La mort. Sujet tabou. Limite à partir de laquelle… et puis plus rien. 

J’écrivais un texte niaiseux sur le budget fédéral quand ma fille de 11 ans est entrée dans mon bureau pour me dire : « Papa, Jean Lapierre est mort ». Quoi? Pardon? Je ne connais pas du tout Jean Lapierre. Mais je le connais un peu quand même pour l’apprécier dans ce qu’il savait si bien faire. Toute cette histoire est d’une tristesse sans fin. Je me suis dit que ce serait manquer de respect que de parler de budget fédéral dans une semaine qui demande un brin de recueillement. Chaque fois que passe la mort, je pense à une affaire plate qui n’a pas trop sa place en ces occasions : quelle est la teneur du dernier film des trépassés? Vous savez, ces gens qui ont frôlé la mort, mais qui sont revenus pour témoigner avoir vu un long tunnel et des images marquantes de leur vie? J’imagine que ceux qui reviennent de là, ce n’est pas tant par chance que par désillusion d’un très mauvais film.

« Gilles? On pensait que t’étais mort!
- Moé si! J’étais pas mal avancé dans le tunnel quand le film a commencé, j’ai marché ben lentement, mais christie que le film était plate!
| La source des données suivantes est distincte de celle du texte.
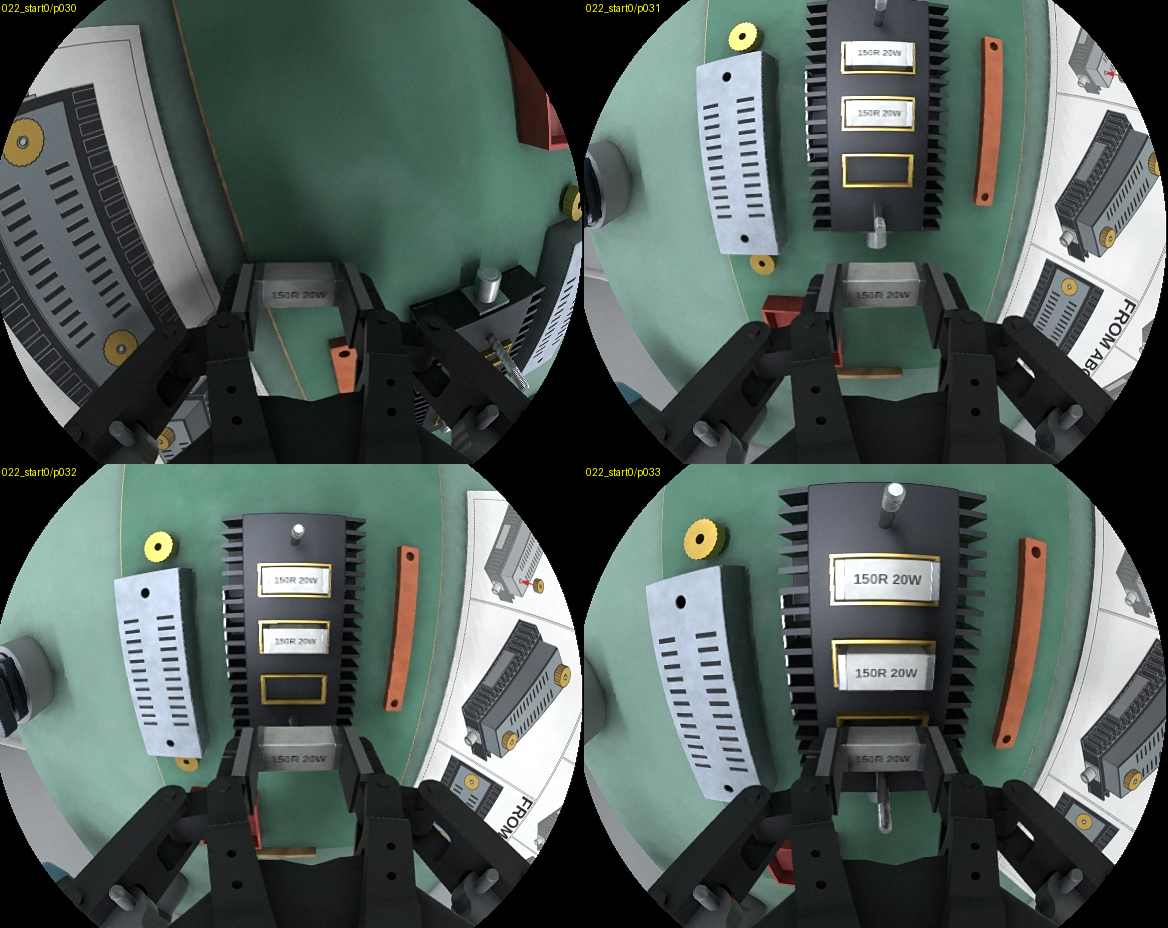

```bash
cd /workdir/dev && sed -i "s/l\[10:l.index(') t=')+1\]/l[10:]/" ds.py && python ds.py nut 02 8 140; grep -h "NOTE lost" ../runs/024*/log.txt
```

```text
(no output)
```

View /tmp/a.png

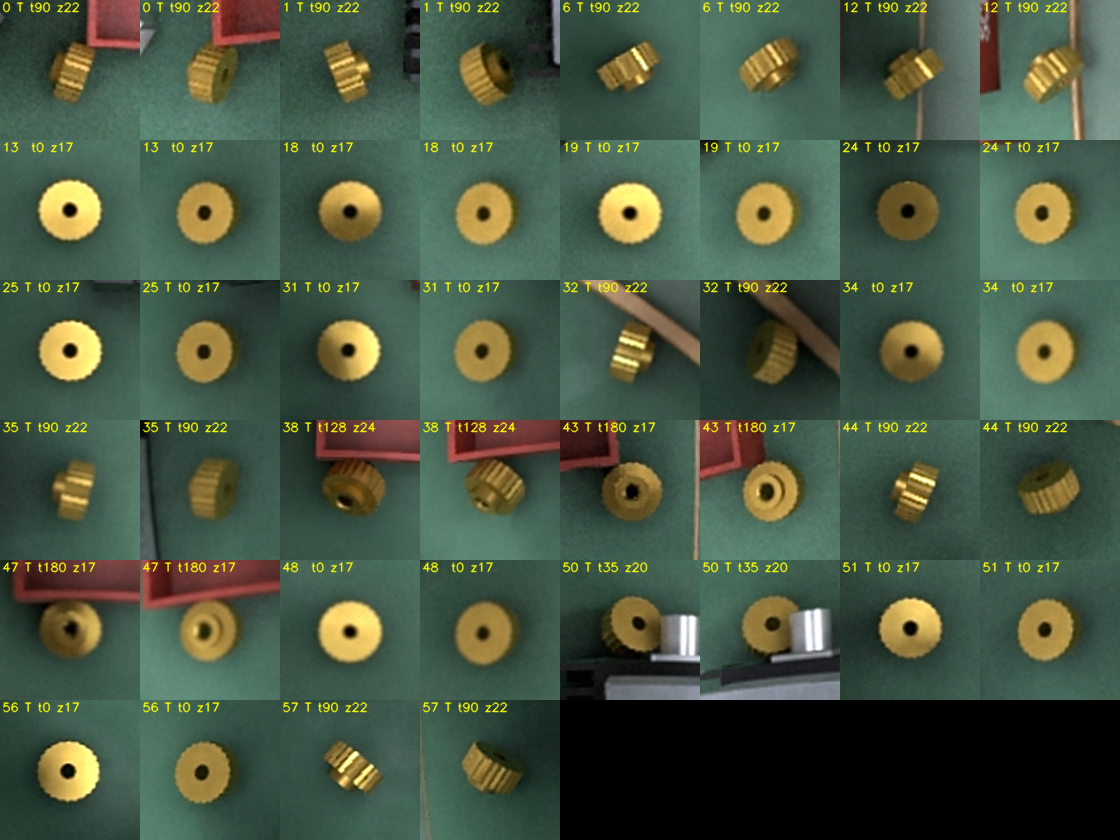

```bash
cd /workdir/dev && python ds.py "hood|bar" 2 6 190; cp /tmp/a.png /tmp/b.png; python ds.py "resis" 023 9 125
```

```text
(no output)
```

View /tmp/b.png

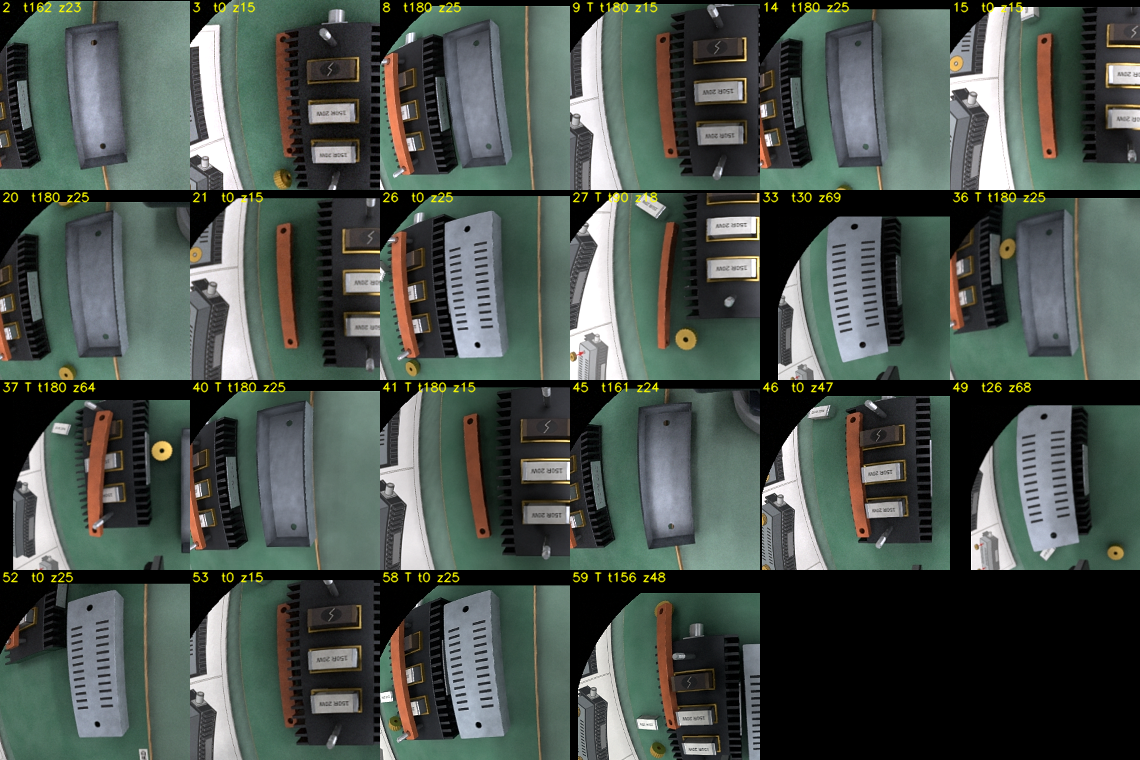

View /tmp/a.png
Je sais pas qui a fait le montage, mais c’était vraiment mauvais. »

Gilles raconte en riant que tout ce qu’il a vu, c’est les boutes plates de sa vie : la fois où il a passé une roche dans sa lame de tondeuse en coupant son gazon; la fois où il a retourné son tournevis brisé chez le quincailler, l’épicerie qu’il a fait en solitaire un mardi de novembre 1983, quand il s’est levé pour aller pisser en 7e année, bref, plein d’affaires insignifiantes plutôt que les moments marquants comme un mariage, une naissance, un voyage, un sourire. 

« Fait que me r’v’là! Vous êtes pas prête à me voir partir tu-suite vous autres, avant que le montage soit refait avec du bon sens, ça va prendre un boute! Faut que le monteur recommence à zéro, sinon j’meurs pu!»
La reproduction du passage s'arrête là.